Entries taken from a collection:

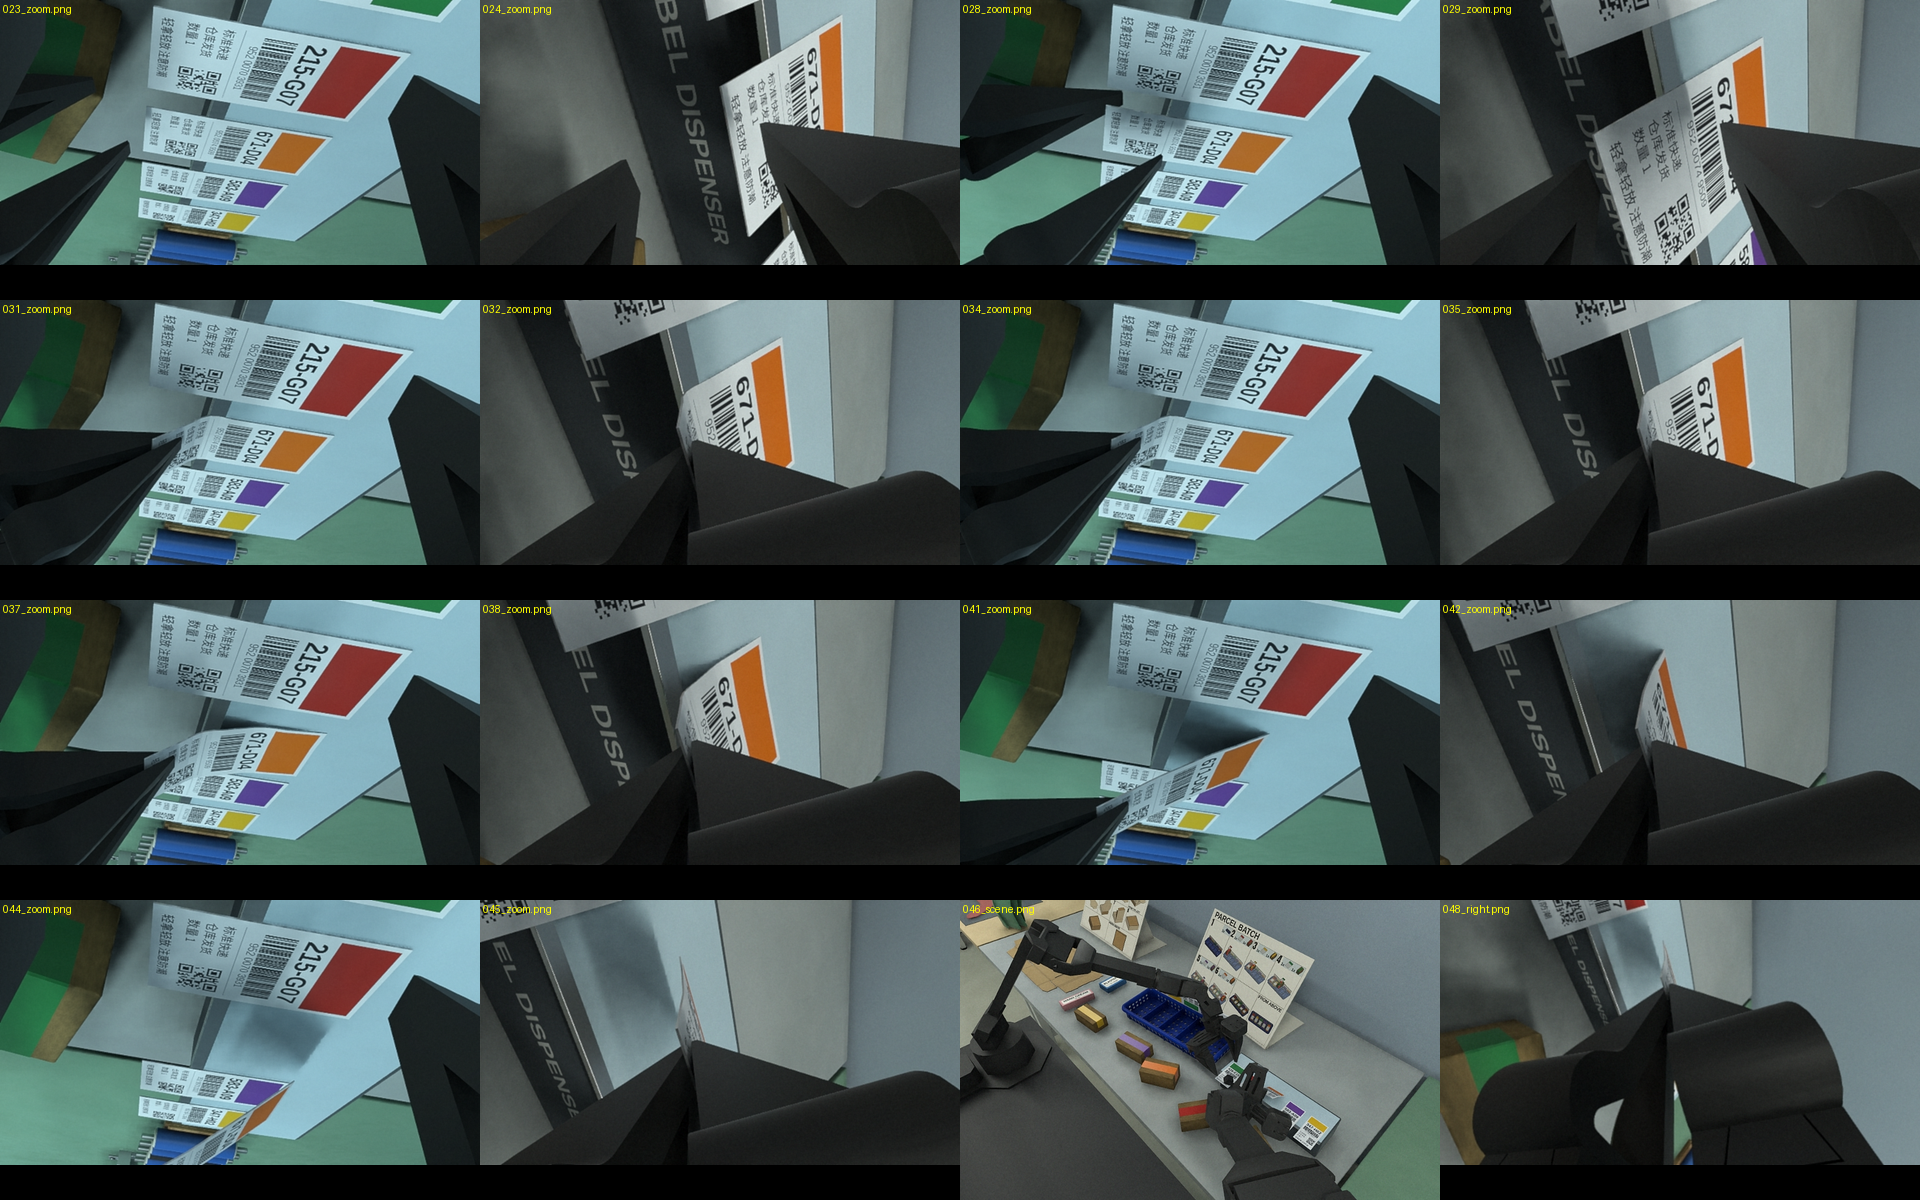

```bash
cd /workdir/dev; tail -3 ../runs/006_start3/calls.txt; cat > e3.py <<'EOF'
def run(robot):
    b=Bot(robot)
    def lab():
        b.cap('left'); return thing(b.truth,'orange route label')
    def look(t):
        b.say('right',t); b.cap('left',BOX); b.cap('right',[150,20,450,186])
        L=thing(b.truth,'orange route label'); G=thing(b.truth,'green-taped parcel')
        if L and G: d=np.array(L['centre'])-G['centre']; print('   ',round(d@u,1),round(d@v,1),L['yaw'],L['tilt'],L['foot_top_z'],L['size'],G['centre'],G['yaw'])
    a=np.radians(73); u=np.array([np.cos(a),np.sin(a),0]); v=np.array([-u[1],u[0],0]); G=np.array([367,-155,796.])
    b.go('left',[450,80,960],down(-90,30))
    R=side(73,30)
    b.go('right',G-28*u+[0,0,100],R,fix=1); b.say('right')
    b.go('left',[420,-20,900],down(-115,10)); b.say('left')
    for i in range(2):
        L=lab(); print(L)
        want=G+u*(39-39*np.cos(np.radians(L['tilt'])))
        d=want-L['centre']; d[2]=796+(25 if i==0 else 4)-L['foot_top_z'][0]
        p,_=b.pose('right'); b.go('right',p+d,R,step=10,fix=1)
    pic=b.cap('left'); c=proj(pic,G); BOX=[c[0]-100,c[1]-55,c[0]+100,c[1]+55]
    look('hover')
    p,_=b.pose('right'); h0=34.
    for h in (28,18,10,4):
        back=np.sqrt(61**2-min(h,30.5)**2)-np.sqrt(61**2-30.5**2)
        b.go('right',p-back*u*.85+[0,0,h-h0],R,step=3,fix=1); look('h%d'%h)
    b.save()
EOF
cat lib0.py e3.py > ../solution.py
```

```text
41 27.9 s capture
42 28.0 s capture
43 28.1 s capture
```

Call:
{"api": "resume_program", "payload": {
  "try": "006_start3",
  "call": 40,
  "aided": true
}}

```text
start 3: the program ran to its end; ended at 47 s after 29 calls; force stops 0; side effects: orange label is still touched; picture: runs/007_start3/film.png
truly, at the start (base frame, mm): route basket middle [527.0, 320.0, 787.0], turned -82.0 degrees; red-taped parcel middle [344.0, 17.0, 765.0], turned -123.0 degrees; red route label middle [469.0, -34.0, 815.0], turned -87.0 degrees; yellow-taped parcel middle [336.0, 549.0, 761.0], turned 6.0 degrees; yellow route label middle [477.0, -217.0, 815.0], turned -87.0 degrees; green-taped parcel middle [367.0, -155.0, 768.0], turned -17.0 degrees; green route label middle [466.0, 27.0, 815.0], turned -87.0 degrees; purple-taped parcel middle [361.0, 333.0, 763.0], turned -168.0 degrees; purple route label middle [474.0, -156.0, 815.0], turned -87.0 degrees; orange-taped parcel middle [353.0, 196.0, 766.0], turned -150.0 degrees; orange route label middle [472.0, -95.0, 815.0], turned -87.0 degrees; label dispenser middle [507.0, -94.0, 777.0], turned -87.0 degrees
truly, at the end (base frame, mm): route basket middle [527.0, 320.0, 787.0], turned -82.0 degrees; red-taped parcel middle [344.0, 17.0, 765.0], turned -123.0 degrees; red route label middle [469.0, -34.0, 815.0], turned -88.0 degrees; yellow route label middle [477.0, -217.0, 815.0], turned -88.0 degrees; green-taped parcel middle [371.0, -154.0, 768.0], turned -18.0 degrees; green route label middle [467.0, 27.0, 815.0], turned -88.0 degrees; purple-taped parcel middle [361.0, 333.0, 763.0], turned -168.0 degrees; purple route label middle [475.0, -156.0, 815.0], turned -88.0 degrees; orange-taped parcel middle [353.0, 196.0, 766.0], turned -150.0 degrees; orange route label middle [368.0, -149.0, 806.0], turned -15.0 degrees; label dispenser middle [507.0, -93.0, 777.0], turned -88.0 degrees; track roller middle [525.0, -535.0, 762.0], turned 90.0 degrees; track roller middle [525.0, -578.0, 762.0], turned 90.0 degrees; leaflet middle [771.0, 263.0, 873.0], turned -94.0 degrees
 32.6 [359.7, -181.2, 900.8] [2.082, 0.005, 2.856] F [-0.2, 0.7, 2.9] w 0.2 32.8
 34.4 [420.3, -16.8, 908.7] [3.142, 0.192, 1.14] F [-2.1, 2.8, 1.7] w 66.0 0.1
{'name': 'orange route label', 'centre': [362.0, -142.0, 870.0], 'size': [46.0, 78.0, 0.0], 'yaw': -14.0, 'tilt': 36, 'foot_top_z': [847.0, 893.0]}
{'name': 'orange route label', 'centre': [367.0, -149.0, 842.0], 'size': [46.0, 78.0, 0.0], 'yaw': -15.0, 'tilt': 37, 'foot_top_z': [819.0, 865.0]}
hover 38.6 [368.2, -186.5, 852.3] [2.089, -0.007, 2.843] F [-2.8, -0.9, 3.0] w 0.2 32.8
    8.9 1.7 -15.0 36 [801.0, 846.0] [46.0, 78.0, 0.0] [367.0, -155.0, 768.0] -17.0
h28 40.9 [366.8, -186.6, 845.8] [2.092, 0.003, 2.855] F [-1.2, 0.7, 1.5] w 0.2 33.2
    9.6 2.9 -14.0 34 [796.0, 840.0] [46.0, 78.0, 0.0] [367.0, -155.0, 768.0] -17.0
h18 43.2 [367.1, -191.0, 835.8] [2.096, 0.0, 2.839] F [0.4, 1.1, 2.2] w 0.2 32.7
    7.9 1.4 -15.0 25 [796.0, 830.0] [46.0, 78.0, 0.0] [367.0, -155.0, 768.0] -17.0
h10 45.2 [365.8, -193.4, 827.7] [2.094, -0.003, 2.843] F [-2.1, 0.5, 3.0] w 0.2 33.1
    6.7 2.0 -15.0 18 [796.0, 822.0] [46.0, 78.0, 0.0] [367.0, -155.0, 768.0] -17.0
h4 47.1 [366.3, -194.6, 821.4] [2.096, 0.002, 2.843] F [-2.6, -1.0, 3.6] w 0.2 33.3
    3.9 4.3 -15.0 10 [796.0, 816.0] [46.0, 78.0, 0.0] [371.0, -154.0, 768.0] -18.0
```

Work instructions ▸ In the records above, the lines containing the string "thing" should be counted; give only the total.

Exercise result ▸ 2